Bleu de Prusse, c’est le titre du plus récent ouvrage de Philip Kerr, paru chez Seuil. Ce nouveau roman du célèbre Britannique met en scène son inspecteur habituel, le kommissar Bernie Gunther.
L’histoire se déroule en deux temps. D’abord en pleine guerre froide, alors qu’on impose à Gunther une mission qu’il se refuse à accomplir et qui le poussera à la fuite. Ensuite, ou devrait-on dire, auparavant, en 1939, juste avant qu’Hitler n’envahisse la Pologne, au moment où Gunther est dépêché en pleine montagne, dans un des repaires du tyran, pour enquêter sur un meurtre.
Malgré quelques petites longueurs et un soupçon d’invraisemblance, les lecteurs qui appréciaient déjà le personnage de l’inspecteur irrévérencieux seront comblés. Beau parleur, séducteur, désabusé, rusé et brillant à souhait, Gunther n’hésite pas à fouiller là où on ne veut pas le laisser pénétrer. Il sait créer les alliances nécessaires à sa survie ou à sa mission, ce qui revient souvent au même. L’auteur utilise à bon escient les connaissances naissantes, pour l’époque, de la science médico-légale, et décrit très bien les luttes de pouvoir qui ont pu exister au sein même des plus hautes instances de l’organisation nazie. On nous apprend aussi de savoureux et impressionnants détails sur les lubies et les obsessions du führer, comme le titanesque et impérial salon de thé qu’Hitler a fait construire au milieu de nulle part, mais face à un magnifique paysage.

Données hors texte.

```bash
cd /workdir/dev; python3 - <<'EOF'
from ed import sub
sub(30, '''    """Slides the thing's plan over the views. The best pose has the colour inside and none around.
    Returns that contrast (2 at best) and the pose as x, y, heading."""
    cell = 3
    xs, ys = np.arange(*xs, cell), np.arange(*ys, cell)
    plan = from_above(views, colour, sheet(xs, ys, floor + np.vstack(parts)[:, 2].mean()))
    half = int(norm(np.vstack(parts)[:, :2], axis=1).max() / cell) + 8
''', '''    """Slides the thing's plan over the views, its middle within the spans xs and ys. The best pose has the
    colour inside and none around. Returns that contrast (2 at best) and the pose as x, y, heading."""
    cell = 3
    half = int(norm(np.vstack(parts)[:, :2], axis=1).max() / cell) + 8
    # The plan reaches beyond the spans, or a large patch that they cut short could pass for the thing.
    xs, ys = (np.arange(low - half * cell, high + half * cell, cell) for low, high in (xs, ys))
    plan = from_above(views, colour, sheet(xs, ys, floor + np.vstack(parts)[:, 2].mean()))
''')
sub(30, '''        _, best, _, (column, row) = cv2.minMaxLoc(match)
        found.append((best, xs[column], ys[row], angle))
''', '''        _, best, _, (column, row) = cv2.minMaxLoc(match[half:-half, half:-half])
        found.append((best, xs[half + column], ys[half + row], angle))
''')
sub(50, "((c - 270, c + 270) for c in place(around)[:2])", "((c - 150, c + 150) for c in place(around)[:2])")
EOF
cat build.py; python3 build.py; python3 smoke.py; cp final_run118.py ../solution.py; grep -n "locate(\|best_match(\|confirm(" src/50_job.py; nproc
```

À travers un roman policier très bien ficelé, Kerr nous présente surtout un fort plaidoyer contre l’hitlérisme, nous dépeignant un tyran qui ne fait confiance qu’aux Bavarois, qui agit sur ses propres terres comme un envahisseur impérial et qui, avant même le déclenchement de la guerre, est honni et surtout craint par une bonne partie de la population de son pays.
Coup double donc pour Philip Kerr: leçon d’histoire et divertissement assuré.